Just as a matter of interest, how difficult is it to add new IOCTL calls? Are these defined within Hijack for custom applications to use, or are they already defined within the kernel for the player application too?

I don't know...I've never added any..but it's certainly possible for some of the hackers here.

I'm just wondering what would happen if two competing applications are attempting to adjust the volume (ie. the player app when the volume knob moves, and volume adjustment code as some external variable changes). Would both app's be using the same IOCTL calls? I guess if GPSapp is just modifying current volume when vehicle speed changes more than a given amount the two apps would still work alongside okay...

That would be the beauty of doing it in userland using the same IOCTLs, and having GPSapp simply stepping the volume upon speed changes vs having GPSapp try to track the current volume or doing it in the kernel.

Let's say that you've just got in the car, and you set the volume quite loud, eg -10dB whilst motionless. The player volume shows -10dB etc.
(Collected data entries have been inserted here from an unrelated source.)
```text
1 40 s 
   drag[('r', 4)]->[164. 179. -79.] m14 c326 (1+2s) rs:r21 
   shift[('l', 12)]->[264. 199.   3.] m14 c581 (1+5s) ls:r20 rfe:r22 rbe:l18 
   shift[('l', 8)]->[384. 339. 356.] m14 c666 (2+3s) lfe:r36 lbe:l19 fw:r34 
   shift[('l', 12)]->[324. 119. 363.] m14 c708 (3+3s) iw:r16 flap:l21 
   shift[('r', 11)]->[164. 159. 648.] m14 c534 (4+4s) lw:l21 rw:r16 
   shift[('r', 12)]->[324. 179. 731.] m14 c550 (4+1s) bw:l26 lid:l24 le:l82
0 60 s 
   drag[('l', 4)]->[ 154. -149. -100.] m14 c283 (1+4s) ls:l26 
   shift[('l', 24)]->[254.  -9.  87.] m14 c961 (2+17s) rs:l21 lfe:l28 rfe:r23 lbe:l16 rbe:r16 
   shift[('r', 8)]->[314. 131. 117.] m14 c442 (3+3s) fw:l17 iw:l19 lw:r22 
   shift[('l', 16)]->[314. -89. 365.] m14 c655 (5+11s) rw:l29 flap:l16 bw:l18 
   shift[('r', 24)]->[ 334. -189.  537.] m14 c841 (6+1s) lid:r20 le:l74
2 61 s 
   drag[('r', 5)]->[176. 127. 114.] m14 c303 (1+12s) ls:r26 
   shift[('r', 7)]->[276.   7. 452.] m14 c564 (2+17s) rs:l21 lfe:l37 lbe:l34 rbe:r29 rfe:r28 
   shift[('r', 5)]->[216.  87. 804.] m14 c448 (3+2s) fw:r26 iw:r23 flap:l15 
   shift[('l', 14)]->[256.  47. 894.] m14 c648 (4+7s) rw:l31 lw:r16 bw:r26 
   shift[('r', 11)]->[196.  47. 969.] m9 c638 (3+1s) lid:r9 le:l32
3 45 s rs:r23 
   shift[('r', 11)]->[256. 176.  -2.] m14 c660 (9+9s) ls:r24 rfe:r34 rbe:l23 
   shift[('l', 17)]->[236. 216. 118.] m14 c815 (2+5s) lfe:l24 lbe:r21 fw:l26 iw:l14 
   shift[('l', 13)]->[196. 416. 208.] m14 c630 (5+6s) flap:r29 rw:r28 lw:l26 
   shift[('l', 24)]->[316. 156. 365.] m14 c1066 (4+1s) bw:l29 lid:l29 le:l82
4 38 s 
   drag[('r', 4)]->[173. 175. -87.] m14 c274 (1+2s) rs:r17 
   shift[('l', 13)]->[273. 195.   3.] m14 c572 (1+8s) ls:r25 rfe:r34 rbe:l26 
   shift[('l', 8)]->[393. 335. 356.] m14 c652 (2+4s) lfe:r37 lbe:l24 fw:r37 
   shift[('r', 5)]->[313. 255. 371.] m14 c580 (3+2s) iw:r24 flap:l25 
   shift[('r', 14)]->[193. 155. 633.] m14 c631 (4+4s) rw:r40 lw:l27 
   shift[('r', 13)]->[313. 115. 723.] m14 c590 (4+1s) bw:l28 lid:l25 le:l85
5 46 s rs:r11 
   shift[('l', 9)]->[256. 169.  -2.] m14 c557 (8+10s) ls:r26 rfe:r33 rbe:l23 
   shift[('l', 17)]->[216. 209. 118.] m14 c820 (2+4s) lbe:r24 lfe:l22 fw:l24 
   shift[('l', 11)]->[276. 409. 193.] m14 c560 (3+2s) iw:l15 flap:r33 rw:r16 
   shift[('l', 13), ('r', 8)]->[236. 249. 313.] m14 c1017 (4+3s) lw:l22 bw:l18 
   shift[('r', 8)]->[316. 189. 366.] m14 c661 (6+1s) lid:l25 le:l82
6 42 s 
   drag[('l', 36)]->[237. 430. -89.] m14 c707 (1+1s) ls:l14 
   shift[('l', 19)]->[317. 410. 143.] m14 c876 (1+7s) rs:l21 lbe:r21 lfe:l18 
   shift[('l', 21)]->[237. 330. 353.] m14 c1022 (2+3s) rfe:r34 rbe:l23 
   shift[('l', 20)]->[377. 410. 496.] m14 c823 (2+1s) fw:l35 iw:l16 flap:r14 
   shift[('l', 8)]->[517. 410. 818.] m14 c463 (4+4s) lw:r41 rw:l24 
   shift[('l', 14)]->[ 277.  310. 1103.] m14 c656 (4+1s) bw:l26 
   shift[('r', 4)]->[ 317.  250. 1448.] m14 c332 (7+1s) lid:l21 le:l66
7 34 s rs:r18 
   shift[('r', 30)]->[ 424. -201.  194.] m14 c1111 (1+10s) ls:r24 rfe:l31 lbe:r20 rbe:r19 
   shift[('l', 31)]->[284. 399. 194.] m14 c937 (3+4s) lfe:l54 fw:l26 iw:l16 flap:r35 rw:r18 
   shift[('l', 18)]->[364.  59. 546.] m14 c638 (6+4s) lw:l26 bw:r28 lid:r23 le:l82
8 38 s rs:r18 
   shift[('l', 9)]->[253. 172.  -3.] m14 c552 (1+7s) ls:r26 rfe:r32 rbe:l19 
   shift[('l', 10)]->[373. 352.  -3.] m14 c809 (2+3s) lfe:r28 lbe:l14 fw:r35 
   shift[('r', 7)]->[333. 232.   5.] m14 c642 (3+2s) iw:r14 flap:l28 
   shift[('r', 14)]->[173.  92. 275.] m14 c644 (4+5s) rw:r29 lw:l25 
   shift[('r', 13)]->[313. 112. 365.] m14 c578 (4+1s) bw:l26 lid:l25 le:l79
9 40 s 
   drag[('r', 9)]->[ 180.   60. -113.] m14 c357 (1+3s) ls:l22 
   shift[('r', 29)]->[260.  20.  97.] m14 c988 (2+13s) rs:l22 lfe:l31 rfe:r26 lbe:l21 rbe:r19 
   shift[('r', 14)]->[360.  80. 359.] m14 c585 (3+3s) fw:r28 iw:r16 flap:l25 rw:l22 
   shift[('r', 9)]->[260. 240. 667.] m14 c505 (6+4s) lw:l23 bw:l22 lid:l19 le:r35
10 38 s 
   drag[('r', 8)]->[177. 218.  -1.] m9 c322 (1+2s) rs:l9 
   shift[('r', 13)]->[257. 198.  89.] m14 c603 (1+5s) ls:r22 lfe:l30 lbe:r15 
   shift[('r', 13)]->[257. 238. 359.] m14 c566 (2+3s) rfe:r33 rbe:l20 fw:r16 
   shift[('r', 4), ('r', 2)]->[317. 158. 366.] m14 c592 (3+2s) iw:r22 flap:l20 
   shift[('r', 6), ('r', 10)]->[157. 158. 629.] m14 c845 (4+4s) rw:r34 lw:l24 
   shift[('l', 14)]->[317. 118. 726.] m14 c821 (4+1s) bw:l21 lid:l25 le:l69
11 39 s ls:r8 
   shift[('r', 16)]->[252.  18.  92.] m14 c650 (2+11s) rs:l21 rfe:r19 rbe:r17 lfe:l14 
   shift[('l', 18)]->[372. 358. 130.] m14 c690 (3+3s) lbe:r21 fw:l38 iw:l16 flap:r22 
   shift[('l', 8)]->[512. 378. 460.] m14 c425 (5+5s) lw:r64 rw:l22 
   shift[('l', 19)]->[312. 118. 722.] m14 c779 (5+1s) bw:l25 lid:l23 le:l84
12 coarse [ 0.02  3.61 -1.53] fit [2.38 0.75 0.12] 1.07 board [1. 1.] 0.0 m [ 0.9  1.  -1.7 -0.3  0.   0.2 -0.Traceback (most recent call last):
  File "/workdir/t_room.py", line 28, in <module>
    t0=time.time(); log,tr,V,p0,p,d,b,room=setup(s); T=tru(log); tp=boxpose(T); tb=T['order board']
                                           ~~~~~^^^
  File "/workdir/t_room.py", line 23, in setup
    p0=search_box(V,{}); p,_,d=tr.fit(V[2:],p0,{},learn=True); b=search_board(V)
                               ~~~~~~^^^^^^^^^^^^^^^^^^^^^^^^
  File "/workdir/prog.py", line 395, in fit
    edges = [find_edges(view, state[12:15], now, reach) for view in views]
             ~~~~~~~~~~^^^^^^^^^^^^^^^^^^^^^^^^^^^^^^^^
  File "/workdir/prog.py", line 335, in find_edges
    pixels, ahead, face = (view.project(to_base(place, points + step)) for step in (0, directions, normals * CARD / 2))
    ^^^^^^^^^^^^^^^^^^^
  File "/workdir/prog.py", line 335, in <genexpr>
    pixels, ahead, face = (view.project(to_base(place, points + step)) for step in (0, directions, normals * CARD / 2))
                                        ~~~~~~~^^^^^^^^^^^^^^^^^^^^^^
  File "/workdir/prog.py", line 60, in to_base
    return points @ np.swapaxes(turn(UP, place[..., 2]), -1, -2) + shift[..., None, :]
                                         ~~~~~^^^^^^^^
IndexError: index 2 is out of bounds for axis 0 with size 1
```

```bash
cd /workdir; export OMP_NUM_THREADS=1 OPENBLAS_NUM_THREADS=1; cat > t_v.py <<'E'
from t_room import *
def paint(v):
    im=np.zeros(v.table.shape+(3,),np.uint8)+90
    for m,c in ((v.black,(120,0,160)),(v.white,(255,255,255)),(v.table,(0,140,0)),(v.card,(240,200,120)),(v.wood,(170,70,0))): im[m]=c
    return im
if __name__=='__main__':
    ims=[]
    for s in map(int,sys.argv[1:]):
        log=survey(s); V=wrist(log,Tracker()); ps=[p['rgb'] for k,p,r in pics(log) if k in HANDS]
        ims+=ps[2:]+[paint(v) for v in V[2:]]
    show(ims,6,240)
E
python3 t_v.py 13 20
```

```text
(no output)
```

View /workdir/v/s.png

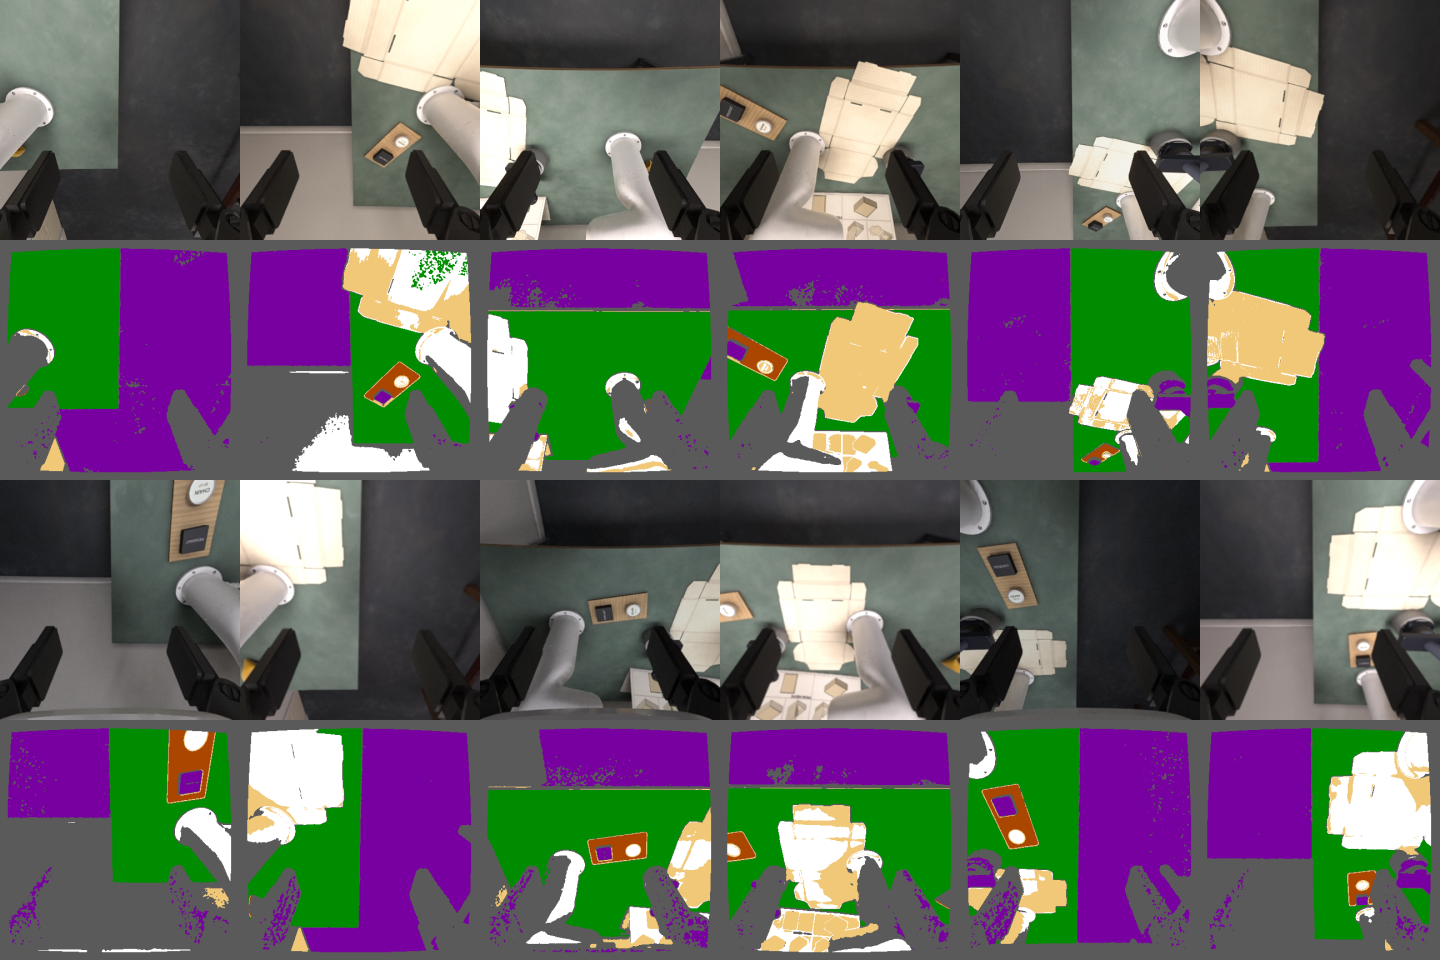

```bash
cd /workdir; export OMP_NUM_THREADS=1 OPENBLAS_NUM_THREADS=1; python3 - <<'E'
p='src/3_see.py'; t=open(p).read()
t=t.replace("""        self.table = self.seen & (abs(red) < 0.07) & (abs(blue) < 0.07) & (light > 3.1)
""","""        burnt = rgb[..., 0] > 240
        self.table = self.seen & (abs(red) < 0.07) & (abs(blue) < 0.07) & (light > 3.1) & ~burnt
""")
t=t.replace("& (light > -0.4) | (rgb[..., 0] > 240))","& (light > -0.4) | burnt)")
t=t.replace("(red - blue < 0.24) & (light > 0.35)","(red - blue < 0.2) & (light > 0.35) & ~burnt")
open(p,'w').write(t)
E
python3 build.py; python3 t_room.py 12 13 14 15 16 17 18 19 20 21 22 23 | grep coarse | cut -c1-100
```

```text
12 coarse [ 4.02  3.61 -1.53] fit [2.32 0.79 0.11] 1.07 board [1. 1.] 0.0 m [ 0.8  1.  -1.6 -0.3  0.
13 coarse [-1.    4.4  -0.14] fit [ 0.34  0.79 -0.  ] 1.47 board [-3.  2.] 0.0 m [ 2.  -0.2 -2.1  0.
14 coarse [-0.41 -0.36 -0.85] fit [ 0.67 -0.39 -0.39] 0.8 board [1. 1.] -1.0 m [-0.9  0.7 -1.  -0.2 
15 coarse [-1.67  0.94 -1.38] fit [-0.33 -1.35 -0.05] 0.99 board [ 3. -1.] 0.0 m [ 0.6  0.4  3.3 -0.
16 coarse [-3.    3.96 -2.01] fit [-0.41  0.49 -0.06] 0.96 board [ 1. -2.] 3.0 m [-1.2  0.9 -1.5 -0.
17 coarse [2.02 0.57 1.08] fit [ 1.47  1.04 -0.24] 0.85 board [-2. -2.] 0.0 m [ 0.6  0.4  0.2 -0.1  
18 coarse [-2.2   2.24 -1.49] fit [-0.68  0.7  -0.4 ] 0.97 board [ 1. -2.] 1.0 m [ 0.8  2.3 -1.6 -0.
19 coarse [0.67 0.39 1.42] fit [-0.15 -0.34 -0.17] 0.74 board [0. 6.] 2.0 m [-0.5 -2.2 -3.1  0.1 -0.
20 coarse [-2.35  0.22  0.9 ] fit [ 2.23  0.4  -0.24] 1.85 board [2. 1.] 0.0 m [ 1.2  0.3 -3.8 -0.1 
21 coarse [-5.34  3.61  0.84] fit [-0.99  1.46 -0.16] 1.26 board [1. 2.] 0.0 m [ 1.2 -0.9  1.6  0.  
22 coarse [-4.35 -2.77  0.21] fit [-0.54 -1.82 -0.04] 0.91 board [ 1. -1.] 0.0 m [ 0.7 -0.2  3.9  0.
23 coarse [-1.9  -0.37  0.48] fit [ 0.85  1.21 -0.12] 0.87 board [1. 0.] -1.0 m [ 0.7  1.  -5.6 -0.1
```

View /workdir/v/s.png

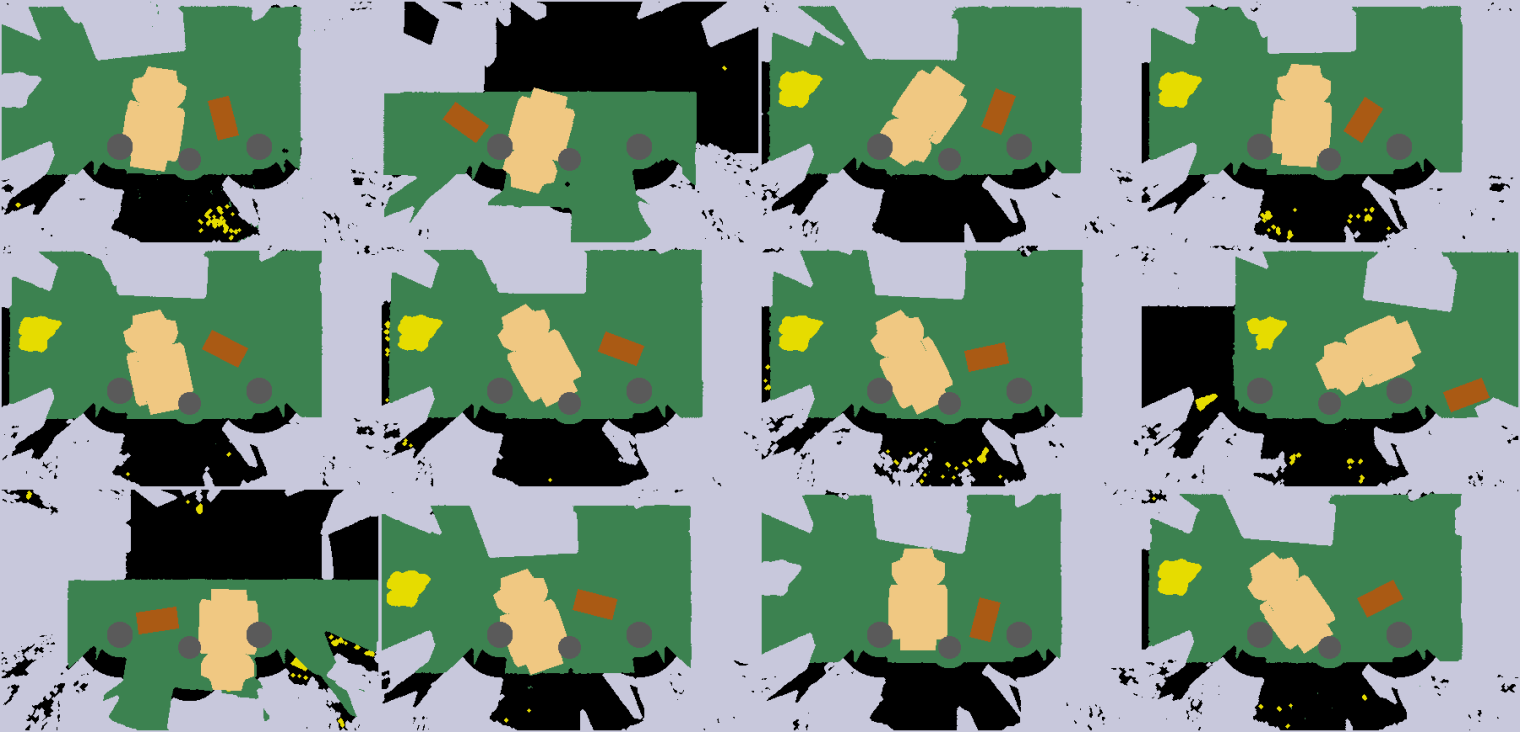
As you accelerate, GPSapp steps up the volume until eg when you're at 65mph, the volume is now at -6dB. (Assuming 1dB/10mph starting at 30mph). And this is working well. Now you get a mild headache, or you want to hold a conversation, or for whatever reason you want to turn the volume down a bit. When you first turn the knob, the player will display that you were at -6dB. Let's say you turn it down to -15dB, which is a comfortable conversational level at 65mph. Now when you slow down to a stop, GPSapp would step the volume down by the same amount that it stepped it up earlier, ie 4 steps, so you'd be at -19dB. (And the player would display that now were you to readjust the volume again.)

So in theory, your 'base' listening level adjustment of -9dB would still be intact.

In practice, there's another curveball that gets thrown at us. I mentioned earlier that the volume settings are a fixed size array of discrete entries. It so happens that the dB step between entries isn't actually a fixed amount. At extremely low levels the step is 2-3dB. For most of the useful volume range, the step is 0.5dB, but if you don't have the 'limit volume to 0dB' setting flagged in Emplode, the steps between 0dB and +10dB are 1dB. In practice, this shouldn't matter too much. It does mean that talking about '1dB/10mph' is meaningless. We'd be better off talking about '2 steps/10mph', or 'step/X mph'. We just have to accept that the step size isn't consistent across the whole volume range, and I'm sure that the functionality will still work well enough for it to be useful. (This affects the volboost code as well - and people using that find that it works well enough to be useful.)

So in practice your 'base' listening level adjustment of -X 'volume steps' would still be intact after a speed change.

Now if you changed volume whilst dramatically changing speed then that previous statement is invalid. But the whole point of this feature would be to make that irrelevant anyway - set the volume to a good level for your current speed, and it'll adjust itself.